I went to college on Long Island while she went to school in Olympia. We started writing long letters. I wanted to feel close to her. I wanted to feel the immediacy of her company as I had known it while talking to her on her couch in her living room or when I'd walked her home after we'd gone to see The Graduate. I already knew I wanted to be a writer. Perhaps I could close that 3,000-mile gap through the power of the written word.

Being a young writer, I was also an impatient writer. I wanted my letters to travel what seemed like the fastest and easiest route between my heart and hers. To do this I would need to feel something immediately and acutely. And so I complained. I complained about how few friends I had, about how flat the stories I was writing seemed to me, about the weather on Long Island.
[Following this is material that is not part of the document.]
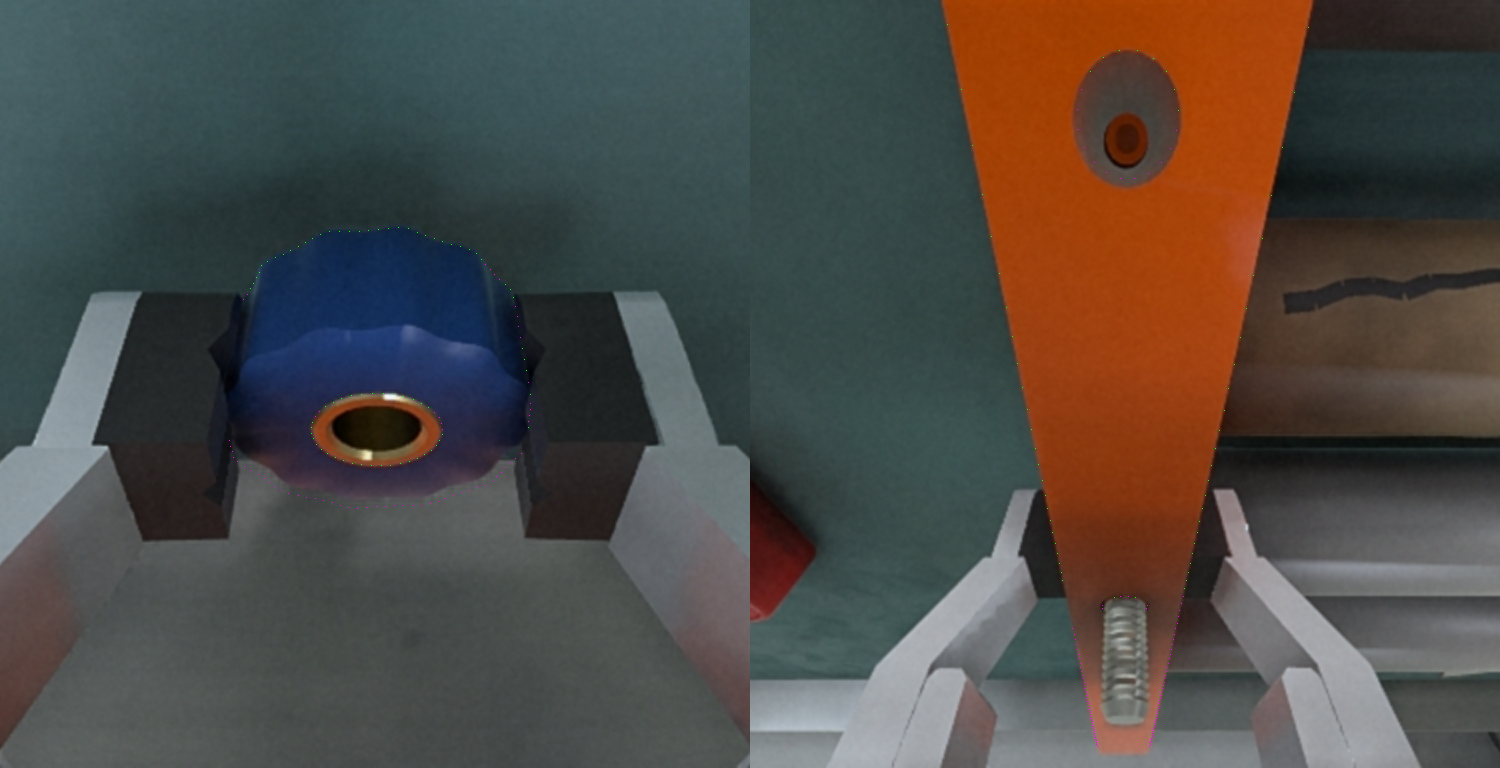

Yet no matter how many adjectives I poured onto the page, no matter how detailed I was in chronicling my misery, I could not find again what lit in me every time she answered my knock on her front door.

Twenty-five years later I found myself writing letters of a different kind. These were called blogs, but they really were love letters to strangers. By this time, that girl and I had found each other again and married and had two boys. Circumstance, I began to understand, could not actually pluck anything of value from my world. I just needed to learn where to look for it.

I wanted the little essays and stories I wrote in my blog to inspire writers, to remind them why the very act of writing was always worthy of their time and attention regardless of rejection letters or the market or advances. I knew how easy it was for writers to bond with one other through complaint. We all dislike rejection, and we'd all like to sell more, and we'd all like the stories to come easier.

But I also knew how it felt to open the door to my imagination and find a story I loved to tell waiting for me. I knew how good it felt to spend time in the company of that story, to hear what it had to say and learn where it wanted to go. I decided to write as a kind of invitation to other writers to join me in a place where the enduring value of having a story we loved to tell was more important than the passing disappointment of rejection letters or sagging sales.

There is a kind of vulnerability and naïveté to optimism; it is not interested in fixing problems. I know how easy it is to see problems all around me, to believe that what I desire most has left my world. What a strange thing for a writer to believe. I can find what I love most while alone at my desk facing a perfectly blank page. There I remember again where to look for what I want, and remember what it feels like to find it, and that the bond of friendship is always love and never fear.